Густо покраснев, хозяин прикрикнул на жену:

— Занимайся своим делом!

— Нет, почему же. Пусть и она знает: меня обидели, я ответил тем же. Если я на государственной машине могу брать деньги, подвозя попутчика, то почему же тебе не взимать плату за домашнее угощение?

Когда мы выбрались на шоссе, Алы-киши нажал на газ, прибавляя скорость.

— Опаздываем, грузчики ждут, — сказал я. — И когда ржа-корысть в людские души закралась? До войны такого не было. Проще жили, честнее.

— Меня учили профессии, — сказал я через минуту, — тратили деньги. Мне скоро двадцать три года. А сижу в кабине вместо балласта, прохлаждаюсь, точу лясы…

Алы-киши взглянул на меня, словно впервые увидел, поджал губы и завертел руль так быстро, словно тот жег ему ладони. Отозвался не сразу, решая что-то про себя:

— Понимаю. Тебе нужен хороший заработок.
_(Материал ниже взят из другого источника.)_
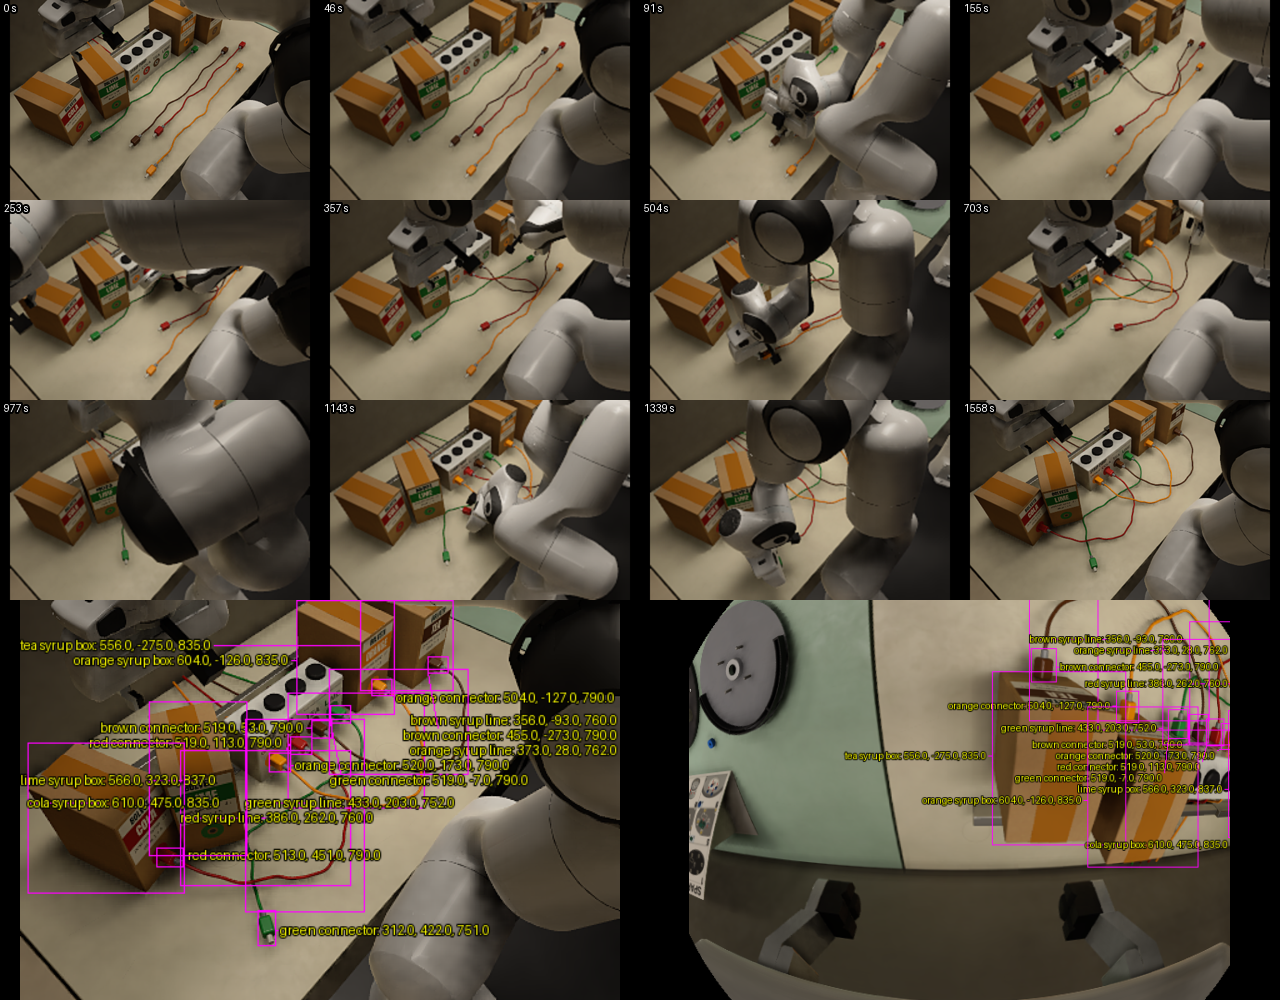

Несколько лет твоей жизни унесла война. Но вокруг все понемногу налаживается. Вот только голодный не скоро насытится. Возникает вечное желание поднакопить, обезопасить себя на черный день. Нужно уметь сдерживать себя, иначе корыстолюбие станет чертой характера.

Алы-киши совсем не понял мою мысль.

— Во время войны я прошел несколько стран, иногда мы задерживались в одном месте по месяцу. Было время понаблюдать, поразмыслить. Там каждый живет как бы в одиночку, и это в порядке вещей. У нас другой образ жизни. Нет, я не только о заработке хлопочу. Хочу быть по-настоящему полезным, вот в чем дело!

— Что собрался делать? — отрывисто спросил Алы-киши.

— Можно поехать в Баку. Или поискать другую работу здесь, на месте.

— Баку… — фыркнул он. — Как на это посмотрит твоя мать? Хорош хозяин, у которого в двух домах горит свет!